Enfadou-se, e na primeira ocasião que teve interpelou a namorada a
respeito daquela circunstância equívoca.
— Confesse! dizia ele.
— Por minha causa? perguntou Ernesto com um tom gelado de ironia.
— Sim, examinava-lhe a gravata, que é muito bonita, para dar uma a
você no dia de ano-bom. Agora que me obrigou a descobrir tudo, veja se
me lembra outro mimo, porque esse já não serve.
Ernesto caiu em si; recordou que efetivamente havia no olhar da moça
uma tal ou qual intenção dadival, se me permitem este adjetivo obsoleto;
toda a sua cólera converteu-se num sorriso amável e contrito, e o arrufo
não foi adiante.
Dias depois, era um domingo, estando ele e ela na sala, e um filho de
Vieira à janela, foram os dois namorados interrompidos pelo pequeno que
descera, gritando:
— Aí vem ele! aí vem ele!
— Ele quem? disse Ernesto sentindo esmigalhar-se-lhe o coração.
Chegou à janela: era o rival.
Apareceu a tempo a tia de Rosina; uma tempestade iminente já pairava
na fronte afogueada de Ernesto.
Pouco depois entrou na sala o rapaz de nariz comprido, que, ao ver
Ernesto, pareceu sorrir maliciosamente. Ernesto encordoou-o. Seus
olhares, se fossem punhais, teriam cometido dois assassinatos naquele
instante. Conteve-se, porém, para melhor observar os dois. Rosina não
parecia prestar ao outro atenção de caráter especial; tratava-o com
polidez apenas. Isto aquietou um pouco o ânimo revolto do Ernesto, que
ao cabo de uma hora estava restituído à sua usual bem-aventurança.
Não reparou porém nos olhares desconfiados que o rapaz de nariz
comprido lhe lançava de quando em quando. O sorriso malicioso
desaparecera dos lábios do guarda-livros. A suspeita entrara-lhe no
espírito ao ver a maneira indiferente, ou quase, com que o tratava
Rosina, posto tratasse de igual modo ao outro pretendente.
“Será seriamente um rival?” pensava o rapaz de nariz comprido.
Na primeira ocasião em que pôde trocar duas palavras com a namorada,
sem testemunhas, o que foi logo no dia seguinte, manifestou a
desconfiança que lhe escurecera o espírito até ali tão cor-de-rosa. Rosina
soltou uma risada, — uma dessas risadas que levam a convicção ao fundo
d’alma — a tal ponto que o rapaz de nariz comprido julgou de sua
dignidade não insistir na absurda suspeita.
— Já lhe disse: ele bem vontade tem de que eu o namore, mas perde o
tempo: eu só tenho uma cara e um coração.
— Oh! Rosina, tu és um anjo!
— Quem dera!
— Um anjo, sim, insistiu o rapaz de nariz comprido; e creio que posso
chamar-te brevemente minha esposa.
Os olhos da moça faiscaram de contentamento.
— Sim, continuou o namorado; daqui a dois meses estaremos casados...
— Ah!
— Se todavia...
Rosina empalideceu.
— Todavia? repetiu ela.
— Se todavia, o Sr. Vieira consentir...
— Por que não? disse a moça tranquilizando-se do susto que tivera; ele
deseja a minha felicidade; e o casamento contigo é a minha felicidade
maior. Ainda quando porém se oponha aos impulsos do meu coração,
basta que eu queira para que os nossos desejos se realizem. Mas
descansa, meu tio não porá obstáculos.
O rapaz de nariz comprido ficou ainda a olhar para a moça alguns minutos
sem dizer palavra; admirava duas coisas: a força d’alma de Rosina e o
amor que ela lhe dedicava. Quem rompeu o silêncio foi ela.

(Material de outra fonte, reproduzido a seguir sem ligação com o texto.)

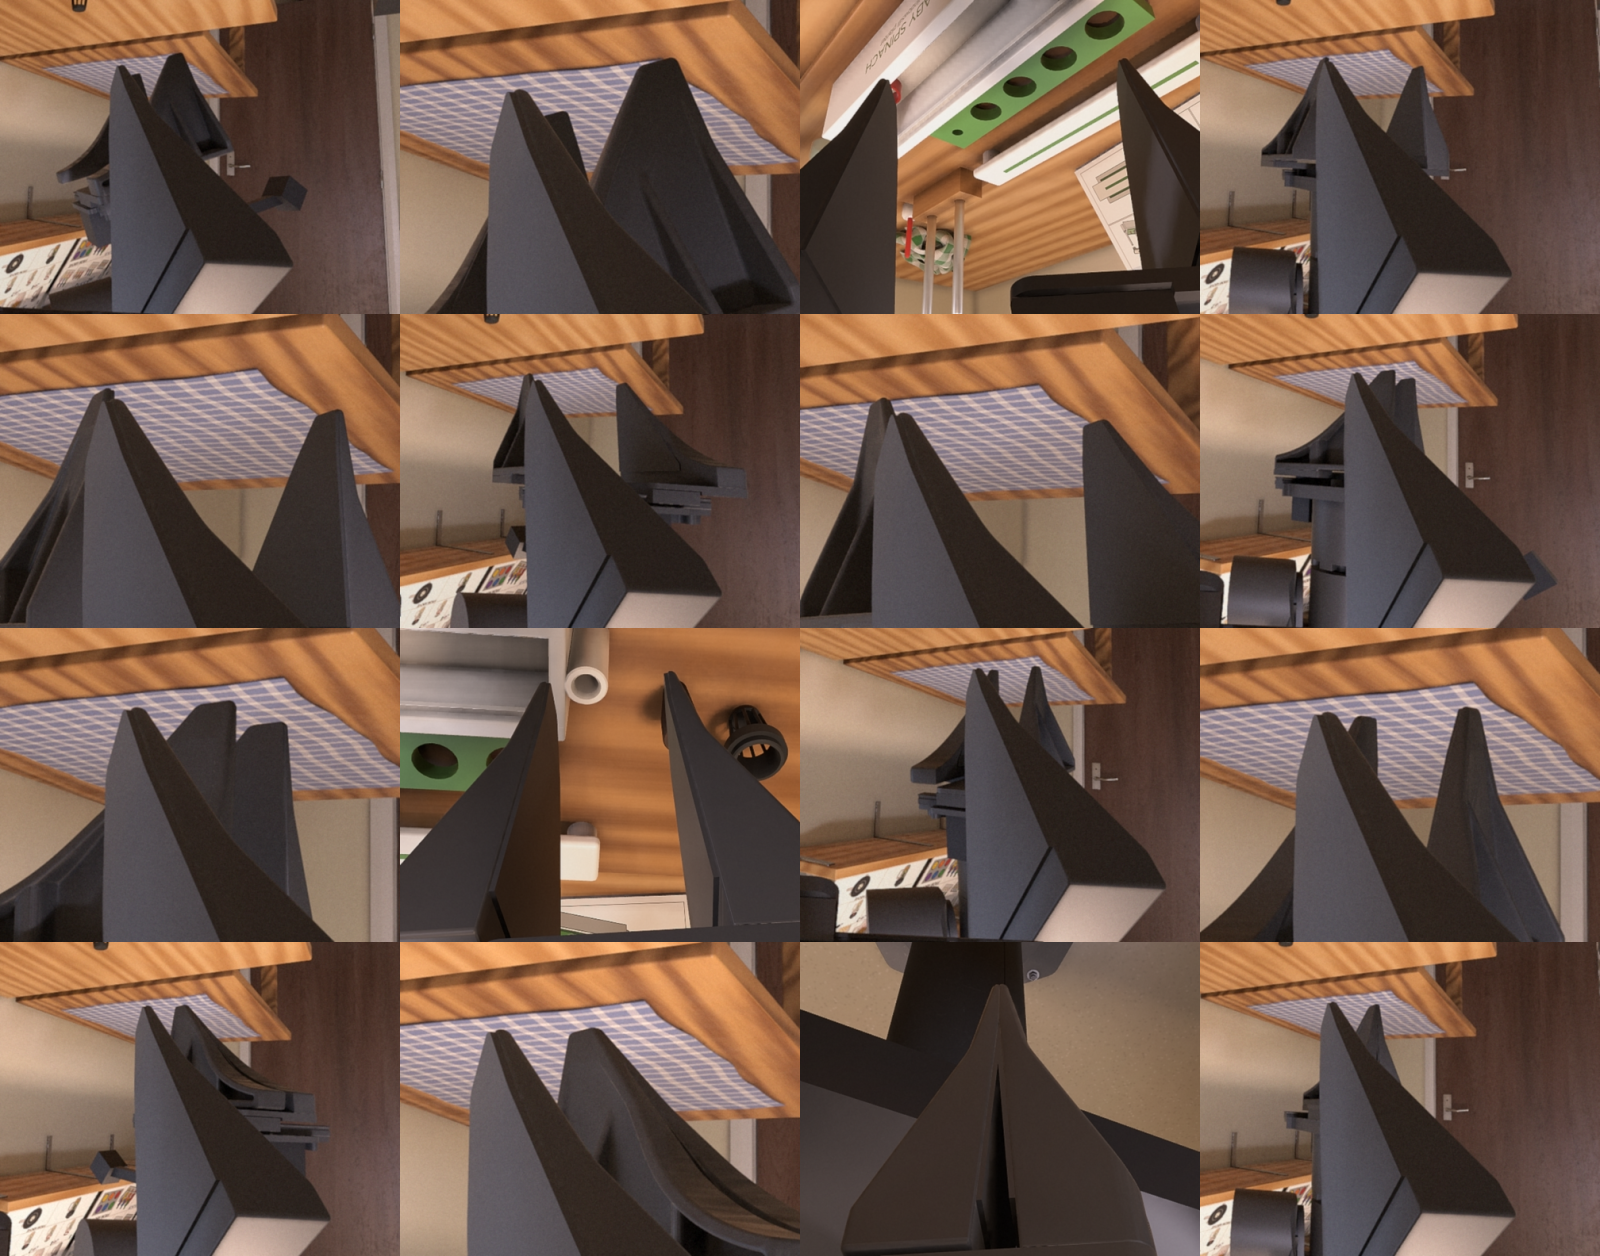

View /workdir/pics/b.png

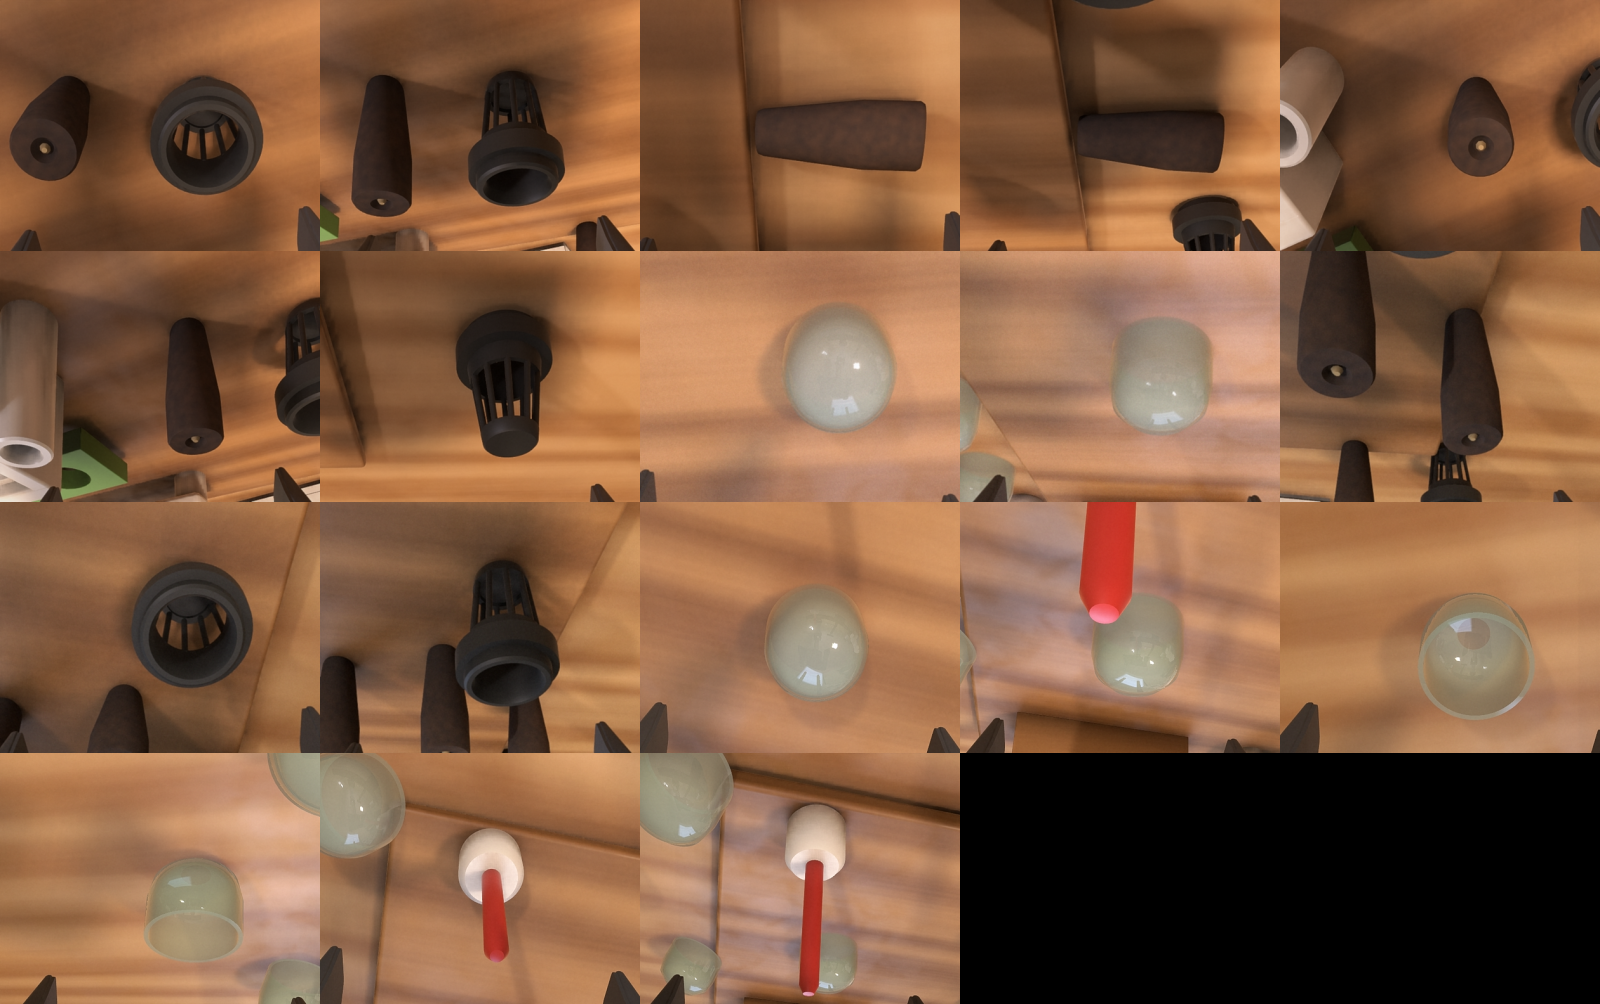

— Mas então daqui a dois meses?
— Só se a sorte me for adversa.
— E poderá sê-lo?
— Quem sabe? respondeu o rapaz de nariz comprido com um suspiro de
dúvida.
Logo depois desta perspectiva de felicidade, a concha em que pesavam as
esperanças de Ernesto começou a subir um pouco. Ele via que Rosina
efetivamente parecia ir diminuindo as cartas, e nas poucas que já então
recebia dela, a paixão era menos intensa, a frase estudada, acanhada e
fria. Quando estavam juntos havia menos intimidade expansiva; a
presença dele parecia constrangê-la. Ernesto entrou seriamente a crer
que a batalha estava perdida.
Infelizmente a tática deste namorado era perguntar à própria moça se
eram fundadas as suspeitas dele, ao que ela respondia vivamente que
não, e isto bastava a restituir-lhe a paz do espírito. Não era longa nem
profunda a quietação; o laconismo epistolar de Rosina, a frieza de seus
modos, a presença do outro, tudo isso sombreava singularmente o
espírito de Ernesto. Mas tão depressa caía no abismo do desespero, como
ascendia às regiões da celeste bem-aventurança, — mostrando assim o
que a natureza queria que ele fosse, — alma inconsistente e passiva —
levada, como a folha, ao sabor de todos os ventos.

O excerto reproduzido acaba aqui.